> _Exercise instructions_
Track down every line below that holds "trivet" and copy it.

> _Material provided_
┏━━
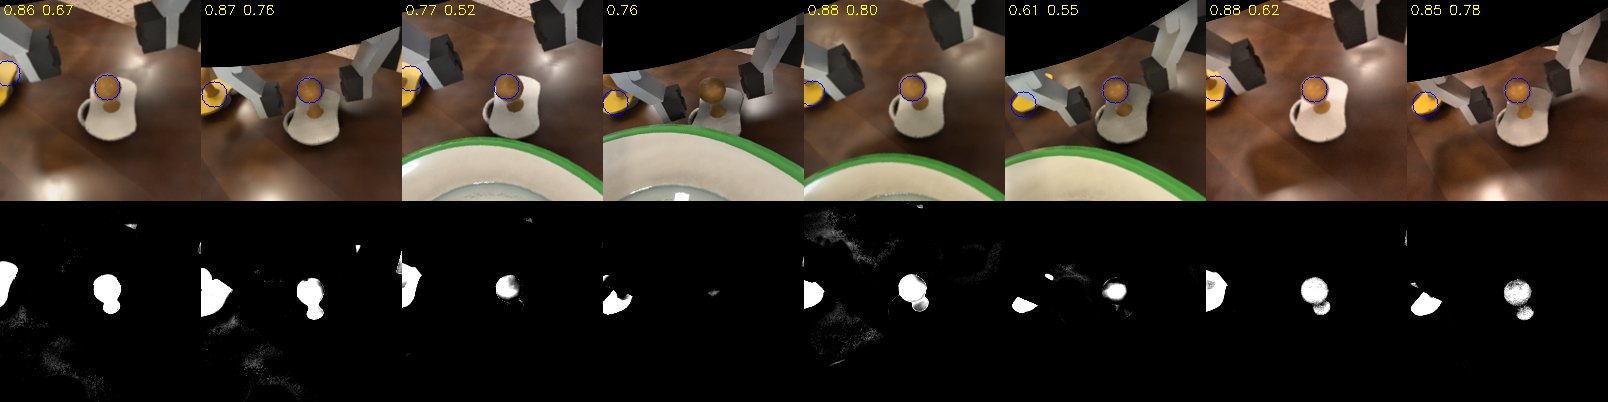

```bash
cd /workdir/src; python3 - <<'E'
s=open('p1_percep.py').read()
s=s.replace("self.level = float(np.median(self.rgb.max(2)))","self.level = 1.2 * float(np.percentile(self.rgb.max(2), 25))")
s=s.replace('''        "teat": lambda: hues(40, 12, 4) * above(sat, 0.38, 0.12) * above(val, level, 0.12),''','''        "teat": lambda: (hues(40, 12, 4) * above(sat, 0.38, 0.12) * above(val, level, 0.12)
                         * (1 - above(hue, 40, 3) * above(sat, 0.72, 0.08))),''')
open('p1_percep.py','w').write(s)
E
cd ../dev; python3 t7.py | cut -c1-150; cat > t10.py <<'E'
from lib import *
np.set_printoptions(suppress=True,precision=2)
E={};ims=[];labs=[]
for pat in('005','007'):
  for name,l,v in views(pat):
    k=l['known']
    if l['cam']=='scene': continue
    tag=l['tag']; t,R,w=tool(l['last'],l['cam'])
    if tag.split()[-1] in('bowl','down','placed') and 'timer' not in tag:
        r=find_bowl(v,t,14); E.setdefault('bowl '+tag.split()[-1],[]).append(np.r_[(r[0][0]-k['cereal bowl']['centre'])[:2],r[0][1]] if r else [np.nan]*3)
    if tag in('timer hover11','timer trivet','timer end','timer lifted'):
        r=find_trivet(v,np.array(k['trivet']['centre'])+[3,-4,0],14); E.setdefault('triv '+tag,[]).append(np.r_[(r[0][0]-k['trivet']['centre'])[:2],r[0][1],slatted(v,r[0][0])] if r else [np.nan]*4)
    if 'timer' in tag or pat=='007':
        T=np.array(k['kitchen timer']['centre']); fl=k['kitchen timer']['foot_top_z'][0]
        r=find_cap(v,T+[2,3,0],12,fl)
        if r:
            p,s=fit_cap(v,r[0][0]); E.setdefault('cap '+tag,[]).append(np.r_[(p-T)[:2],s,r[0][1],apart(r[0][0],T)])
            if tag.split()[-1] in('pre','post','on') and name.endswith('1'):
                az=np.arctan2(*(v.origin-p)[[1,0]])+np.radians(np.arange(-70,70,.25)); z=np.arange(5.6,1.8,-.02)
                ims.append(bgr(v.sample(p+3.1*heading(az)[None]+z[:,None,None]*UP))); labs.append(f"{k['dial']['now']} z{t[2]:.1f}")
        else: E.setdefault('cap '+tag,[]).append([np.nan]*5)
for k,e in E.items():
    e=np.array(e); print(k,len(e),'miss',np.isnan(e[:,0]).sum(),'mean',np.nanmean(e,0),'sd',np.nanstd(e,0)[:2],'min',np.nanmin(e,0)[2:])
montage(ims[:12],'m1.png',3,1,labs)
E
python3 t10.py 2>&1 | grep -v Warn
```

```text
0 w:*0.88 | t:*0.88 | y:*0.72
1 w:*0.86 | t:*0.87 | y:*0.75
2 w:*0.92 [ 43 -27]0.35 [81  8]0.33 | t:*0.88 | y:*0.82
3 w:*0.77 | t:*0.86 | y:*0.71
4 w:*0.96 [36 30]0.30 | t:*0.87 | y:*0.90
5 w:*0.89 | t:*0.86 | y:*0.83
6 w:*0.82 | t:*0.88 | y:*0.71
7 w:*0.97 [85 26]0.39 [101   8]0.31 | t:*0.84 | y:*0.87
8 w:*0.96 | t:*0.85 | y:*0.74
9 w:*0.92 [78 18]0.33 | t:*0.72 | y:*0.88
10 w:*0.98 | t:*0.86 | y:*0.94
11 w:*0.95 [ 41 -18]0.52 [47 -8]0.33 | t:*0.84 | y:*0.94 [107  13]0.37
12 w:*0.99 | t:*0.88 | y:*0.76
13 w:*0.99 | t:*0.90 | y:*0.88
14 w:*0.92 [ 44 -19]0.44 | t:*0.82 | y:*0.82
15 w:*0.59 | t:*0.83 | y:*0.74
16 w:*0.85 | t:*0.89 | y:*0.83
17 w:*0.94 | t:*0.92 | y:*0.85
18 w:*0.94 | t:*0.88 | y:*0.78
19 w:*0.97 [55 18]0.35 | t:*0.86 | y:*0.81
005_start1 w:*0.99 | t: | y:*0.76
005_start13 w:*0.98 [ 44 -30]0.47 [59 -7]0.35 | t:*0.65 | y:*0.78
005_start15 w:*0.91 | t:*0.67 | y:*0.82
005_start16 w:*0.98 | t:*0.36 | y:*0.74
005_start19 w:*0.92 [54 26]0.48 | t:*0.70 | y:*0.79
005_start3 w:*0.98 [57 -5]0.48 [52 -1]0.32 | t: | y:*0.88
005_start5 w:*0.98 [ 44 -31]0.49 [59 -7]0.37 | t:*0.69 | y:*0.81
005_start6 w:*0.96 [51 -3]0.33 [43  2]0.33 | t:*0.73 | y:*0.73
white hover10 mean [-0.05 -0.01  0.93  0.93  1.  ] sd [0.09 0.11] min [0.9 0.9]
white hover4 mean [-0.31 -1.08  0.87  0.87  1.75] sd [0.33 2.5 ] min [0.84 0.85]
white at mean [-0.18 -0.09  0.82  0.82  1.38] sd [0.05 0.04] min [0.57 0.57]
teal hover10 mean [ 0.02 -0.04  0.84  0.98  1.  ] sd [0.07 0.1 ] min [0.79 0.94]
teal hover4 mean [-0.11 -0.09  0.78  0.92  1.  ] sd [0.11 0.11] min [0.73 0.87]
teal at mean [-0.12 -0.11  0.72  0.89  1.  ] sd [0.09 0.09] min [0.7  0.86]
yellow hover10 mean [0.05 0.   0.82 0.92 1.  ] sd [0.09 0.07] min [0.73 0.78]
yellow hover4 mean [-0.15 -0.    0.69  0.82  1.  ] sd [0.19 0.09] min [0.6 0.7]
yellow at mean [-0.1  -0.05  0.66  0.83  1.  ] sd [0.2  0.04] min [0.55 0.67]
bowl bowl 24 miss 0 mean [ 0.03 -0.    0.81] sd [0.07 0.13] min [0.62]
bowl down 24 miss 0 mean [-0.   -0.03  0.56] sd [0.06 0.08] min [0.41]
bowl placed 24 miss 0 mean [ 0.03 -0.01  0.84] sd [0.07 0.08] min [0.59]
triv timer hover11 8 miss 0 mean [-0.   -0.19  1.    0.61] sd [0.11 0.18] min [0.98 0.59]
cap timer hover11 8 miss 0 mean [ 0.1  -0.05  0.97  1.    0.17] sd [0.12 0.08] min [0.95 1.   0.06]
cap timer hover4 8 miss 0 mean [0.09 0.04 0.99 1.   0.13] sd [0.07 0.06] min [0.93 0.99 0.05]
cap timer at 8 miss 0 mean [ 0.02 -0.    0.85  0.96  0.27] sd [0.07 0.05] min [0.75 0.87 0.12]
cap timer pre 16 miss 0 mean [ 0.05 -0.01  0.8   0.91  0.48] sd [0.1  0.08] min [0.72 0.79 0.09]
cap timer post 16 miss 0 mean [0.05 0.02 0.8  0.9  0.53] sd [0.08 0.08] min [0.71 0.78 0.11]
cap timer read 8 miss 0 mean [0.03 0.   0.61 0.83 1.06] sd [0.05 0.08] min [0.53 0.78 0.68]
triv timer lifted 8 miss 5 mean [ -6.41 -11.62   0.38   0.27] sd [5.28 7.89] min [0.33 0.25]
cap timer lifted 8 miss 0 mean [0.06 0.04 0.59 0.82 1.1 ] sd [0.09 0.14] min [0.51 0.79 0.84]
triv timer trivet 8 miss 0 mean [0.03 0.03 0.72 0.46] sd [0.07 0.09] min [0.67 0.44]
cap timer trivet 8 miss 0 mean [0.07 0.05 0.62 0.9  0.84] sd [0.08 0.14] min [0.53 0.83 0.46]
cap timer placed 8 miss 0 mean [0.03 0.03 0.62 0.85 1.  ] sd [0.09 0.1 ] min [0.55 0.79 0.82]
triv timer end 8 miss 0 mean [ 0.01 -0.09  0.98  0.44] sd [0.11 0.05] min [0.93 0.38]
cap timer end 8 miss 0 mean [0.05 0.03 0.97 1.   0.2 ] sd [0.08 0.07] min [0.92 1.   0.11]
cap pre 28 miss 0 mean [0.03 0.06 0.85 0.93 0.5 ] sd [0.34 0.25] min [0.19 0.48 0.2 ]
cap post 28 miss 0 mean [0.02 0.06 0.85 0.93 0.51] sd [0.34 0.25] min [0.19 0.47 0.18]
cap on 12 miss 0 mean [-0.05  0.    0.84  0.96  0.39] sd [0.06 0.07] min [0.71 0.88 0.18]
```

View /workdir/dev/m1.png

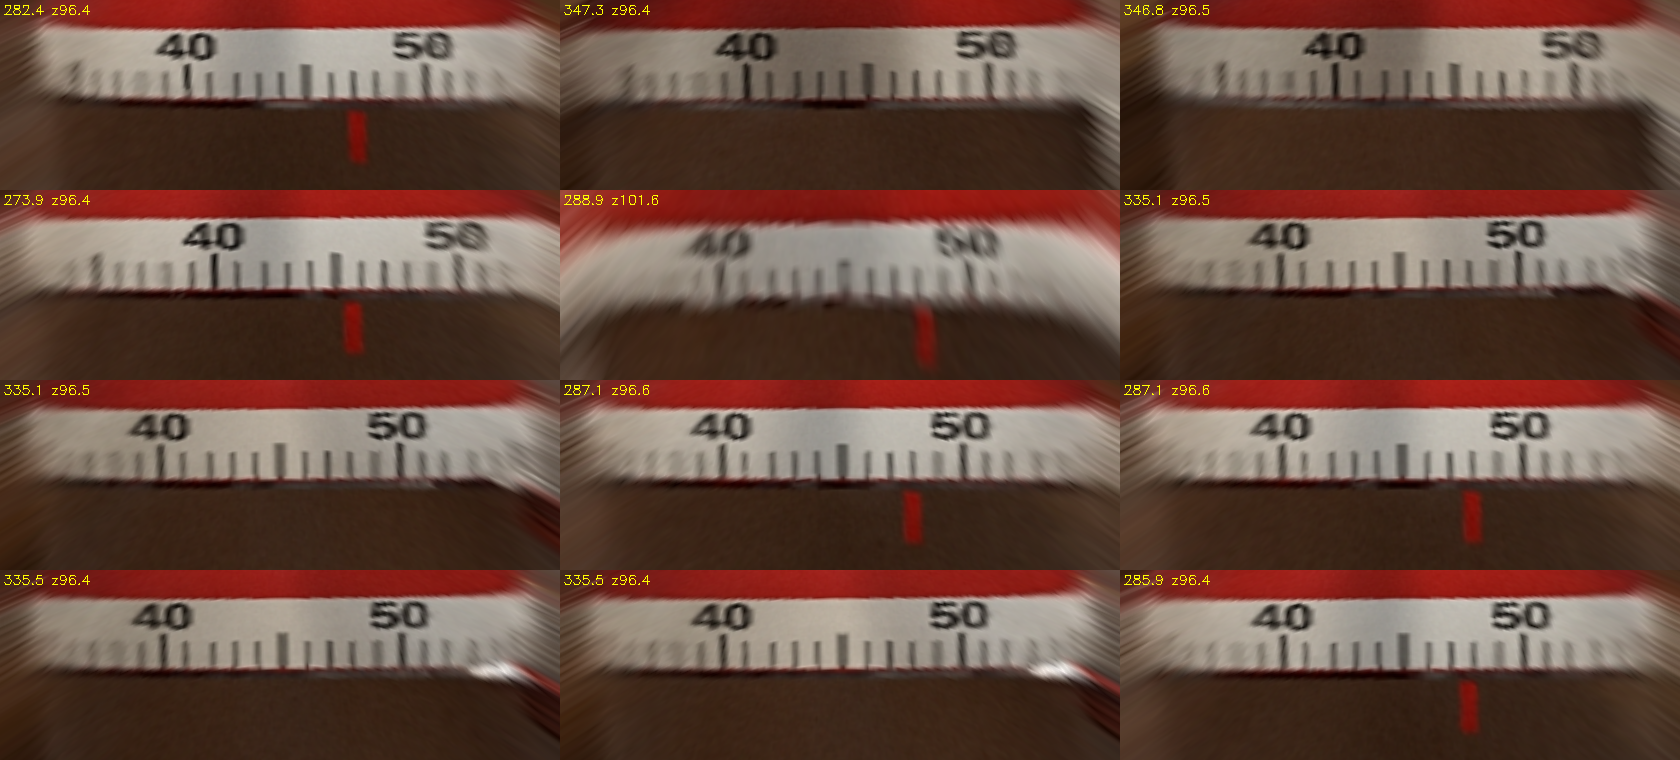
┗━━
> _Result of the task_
    if tag in('timer hover11','timer trivet','timer end','timer lifted'):
        r=find_trivet(v,np.array(k['trivet']['centre'])+[3,-4,0],14); E.setdefault('triv '+tag,[]).append(np.r_[(r[0][0]-k['trivet']['centre'])[:2],r[0][1],slatted(v,r[0][0])] if r else [np.nan]*4)
triv timer trivet 8 miss 0 mean [0.03 0.03 0.72 0.46] sd [0.07 0.09] min [0.67 0.44]
cap timer trivet 8 miss 0 mean [0.07 0.05 0.62 0.9  0.84] sd [0.08 0.14] min [0.53 0.83 0.46]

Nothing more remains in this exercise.